Surprise!
Hey, I got a package.
I was not expecting it.
What was in it? This:
We have door panels, people! Well, we have a significant portion of door panels, anyway. I’ll have to add the bright work from the old doors as well as other random, decorative bits, along with window felts. I’ll also need to cut holes for all the handles, cranks, etc. Whatever. I still have a big box filled with finished stuff.
The folks at Cars, Inc fashioned new panels around my old top rails in a quite timely matter. I figured I’d be waiting forever for these things. I’m nowhere near needing these yet, so off to storage they went.
Le carter d’huile
When last we met, I was in the middle of swapping out the old GTO oil pan for a replacement F Body pan. That process is now complete. Rather than bore you with the details, I shall convey the entire, quasi interesting process in a set of photo montages. Yes, plural.

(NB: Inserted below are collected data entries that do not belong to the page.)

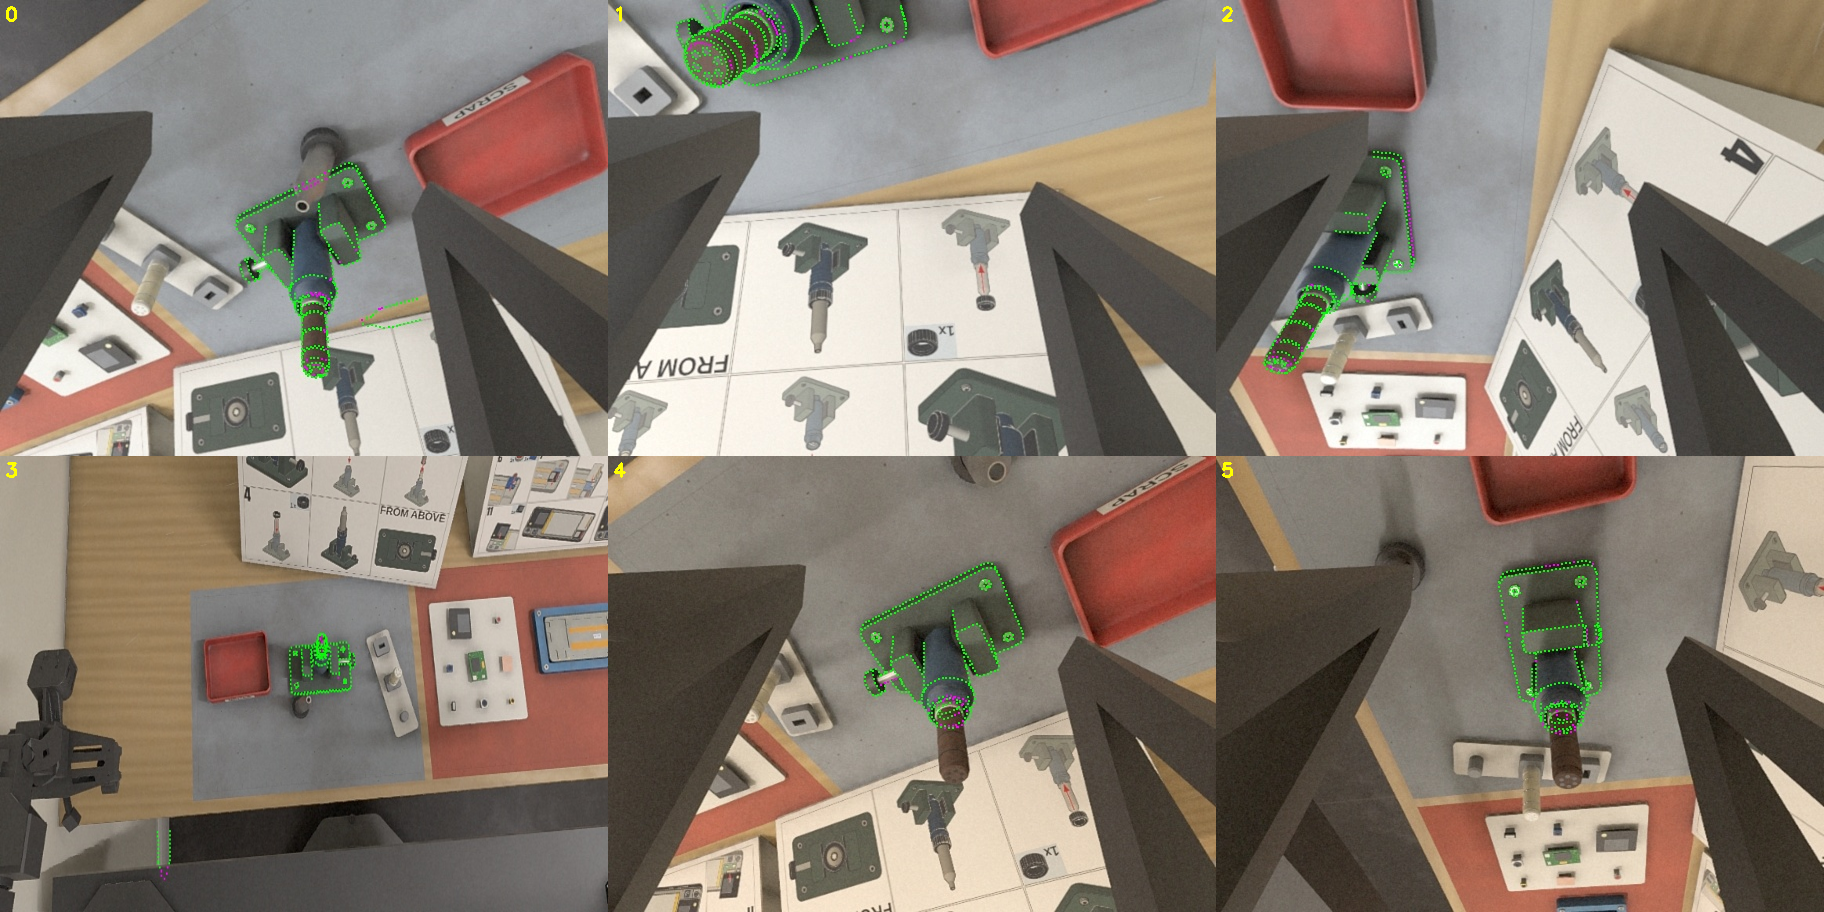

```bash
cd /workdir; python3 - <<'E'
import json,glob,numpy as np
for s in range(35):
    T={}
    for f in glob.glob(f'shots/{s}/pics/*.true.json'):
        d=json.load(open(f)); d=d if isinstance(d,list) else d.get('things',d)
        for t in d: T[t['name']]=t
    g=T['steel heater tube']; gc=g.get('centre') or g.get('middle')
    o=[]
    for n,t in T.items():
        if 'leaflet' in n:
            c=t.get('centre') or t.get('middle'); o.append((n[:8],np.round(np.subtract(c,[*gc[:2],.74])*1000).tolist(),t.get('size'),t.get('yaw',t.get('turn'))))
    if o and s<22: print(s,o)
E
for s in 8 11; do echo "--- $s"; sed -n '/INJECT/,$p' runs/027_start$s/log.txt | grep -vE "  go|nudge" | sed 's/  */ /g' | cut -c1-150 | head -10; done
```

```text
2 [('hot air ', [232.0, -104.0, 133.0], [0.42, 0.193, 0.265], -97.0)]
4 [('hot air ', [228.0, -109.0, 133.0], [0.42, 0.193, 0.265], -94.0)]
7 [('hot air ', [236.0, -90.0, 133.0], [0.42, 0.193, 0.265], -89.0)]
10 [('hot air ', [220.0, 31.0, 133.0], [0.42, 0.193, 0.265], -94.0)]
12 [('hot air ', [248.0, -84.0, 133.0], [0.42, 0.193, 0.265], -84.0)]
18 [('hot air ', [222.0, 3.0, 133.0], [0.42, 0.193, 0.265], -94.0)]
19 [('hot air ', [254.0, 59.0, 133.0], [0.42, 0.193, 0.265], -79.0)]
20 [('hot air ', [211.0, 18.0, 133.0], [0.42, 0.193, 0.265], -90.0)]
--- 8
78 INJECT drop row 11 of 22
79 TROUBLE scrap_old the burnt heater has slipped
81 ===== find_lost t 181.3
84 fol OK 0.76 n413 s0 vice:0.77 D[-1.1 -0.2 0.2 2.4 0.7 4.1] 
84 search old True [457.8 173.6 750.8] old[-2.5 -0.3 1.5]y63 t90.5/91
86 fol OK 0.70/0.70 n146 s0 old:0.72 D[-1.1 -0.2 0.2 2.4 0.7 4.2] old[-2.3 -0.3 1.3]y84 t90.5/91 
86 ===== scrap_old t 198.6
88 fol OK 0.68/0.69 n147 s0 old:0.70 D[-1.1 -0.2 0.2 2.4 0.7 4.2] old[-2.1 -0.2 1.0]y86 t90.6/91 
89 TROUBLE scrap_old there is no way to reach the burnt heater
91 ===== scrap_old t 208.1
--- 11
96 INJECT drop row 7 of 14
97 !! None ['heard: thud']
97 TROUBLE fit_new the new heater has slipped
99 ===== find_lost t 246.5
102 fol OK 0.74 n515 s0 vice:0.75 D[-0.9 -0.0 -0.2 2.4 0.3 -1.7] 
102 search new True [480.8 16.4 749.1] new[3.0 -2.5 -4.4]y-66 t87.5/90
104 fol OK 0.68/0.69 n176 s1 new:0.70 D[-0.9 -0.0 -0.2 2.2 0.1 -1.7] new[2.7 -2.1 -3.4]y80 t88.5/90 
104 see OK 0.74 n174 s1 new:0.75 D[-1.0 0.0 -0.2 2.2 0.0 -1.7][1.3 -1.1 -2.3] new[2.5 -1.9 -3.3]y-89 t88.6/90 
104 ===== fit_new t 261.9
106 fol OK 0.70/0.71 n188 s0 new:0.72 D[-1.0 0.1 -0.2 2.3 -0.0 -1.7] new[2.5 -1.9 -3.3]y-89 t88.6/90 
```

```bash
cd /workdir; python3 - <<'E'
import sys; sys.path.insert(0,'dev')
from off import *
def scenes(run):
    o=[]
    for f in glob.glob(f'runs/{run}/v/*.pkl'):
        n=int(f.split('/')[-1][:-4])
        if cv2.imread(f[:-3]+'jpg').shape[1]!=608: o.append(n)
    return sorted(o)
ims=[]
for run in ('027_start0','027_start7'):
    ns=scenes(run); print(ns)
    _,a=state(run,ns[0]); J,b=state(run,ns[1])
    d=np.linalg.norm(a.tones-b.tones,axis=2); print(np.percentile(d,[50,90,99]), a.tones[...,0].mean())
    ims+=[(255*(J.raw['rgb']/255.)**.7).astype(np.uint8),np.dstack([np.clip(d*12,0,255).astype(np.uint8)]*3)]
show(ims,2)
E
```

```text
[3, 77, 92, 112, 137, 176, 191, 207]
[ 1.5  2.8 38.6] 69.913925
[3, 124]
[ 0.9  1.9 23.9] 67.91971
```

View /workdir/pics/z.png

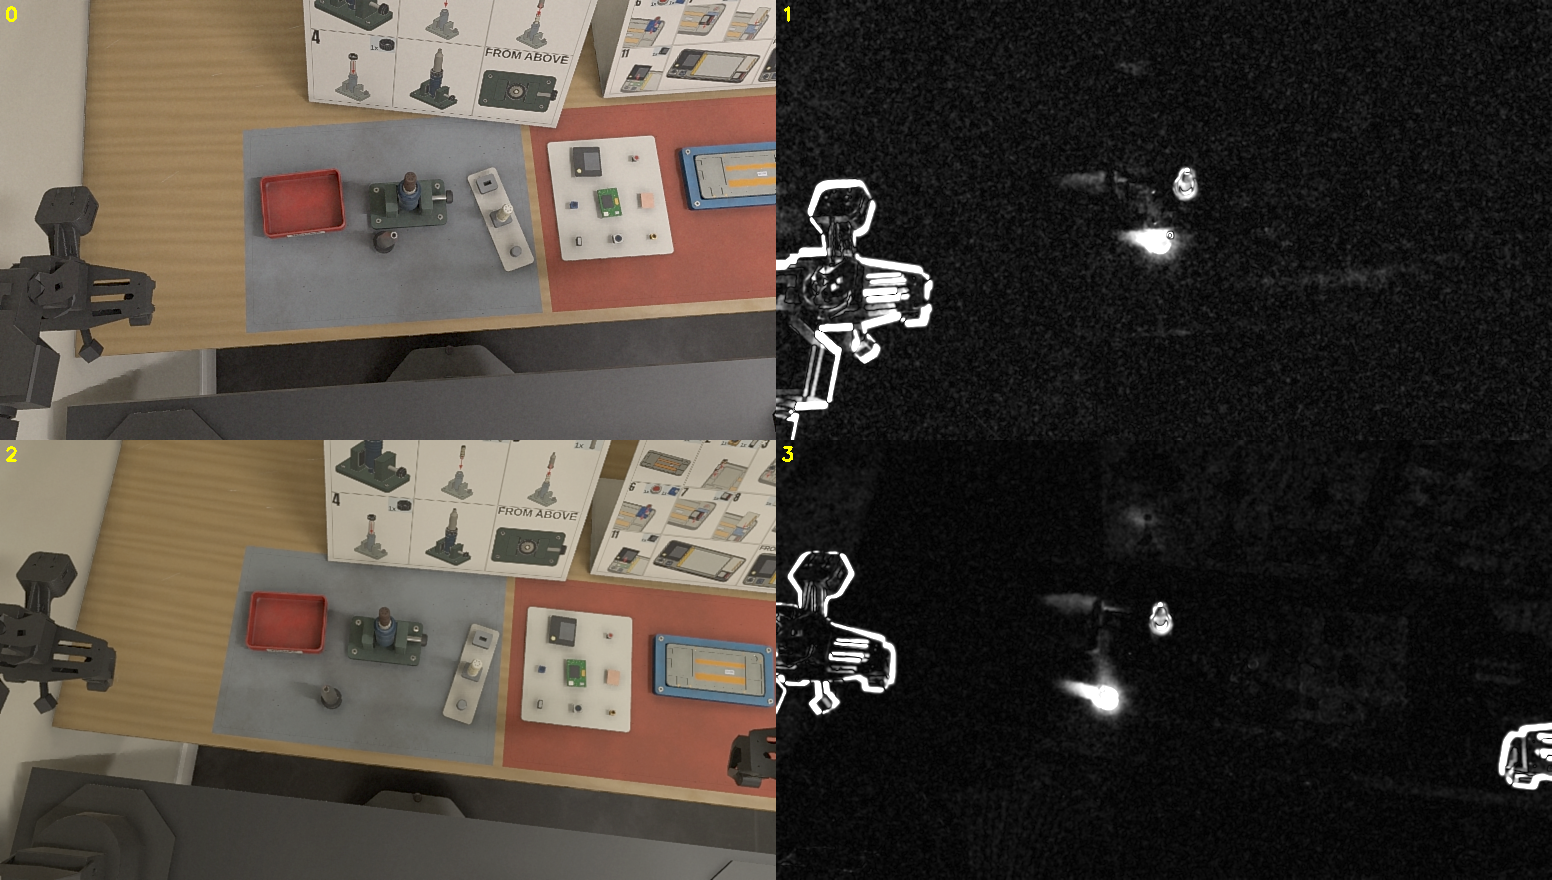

I suggest you have this playing in the background.
Ready?
Here we go.
OK, STOP!
Stock oil pickup tubes for an LS1 are usually mounted to the oil pump with a single bolt through the top of a tear drop shaped mating flange. The weird thing is, there’s another, normally unused threaded hole on the other side of the oil pump side of the flange. It’s as if GM changed their mind at some point. You can see the oil pump side of the mounting flange in the bottom left corner of the second to last picture up there. Note the two bolt holes.
I procured an oil pickup tube girdle, which is just a milled piece of aluminum that goes over the pump tube flange and allows you to use both bolt holes for a more secure end state.
It’s a little hard to tell from this picture, but that bolt on the left is so obscured by the tube itself that you can’t get a socket on it to torque it to spec. You can’t get much of anything on it, really. (Maybe that’s why GM decided not to use it.) The bolt on the right is torqued correctly and I did manage to get the one on the left snugged up pretty well. Everything seems to be seated correctly and there’s blue Loctite on both of the bolts, so I feel reasonably confident that all is well in oiling land.
I really, really, really, hope that no gremlins have entered the picture at this point, because I really, really, really don’t want to suddenly lose oil pressure in the middle of an Indiana corn field. I think we all know what that leads to…
So…let’s not have any of that.
Oh, also, the oil dipstick on a GTO attaches to the pan. Not so if you’re using an F Body pan. There’s a little plug that had to be removed from the block. No problem. Screwdriver + Hammer = Removal.
OK, start the music back. It’s time for more montage!
There, you have it. Oil pan swapped. NEXT SONG!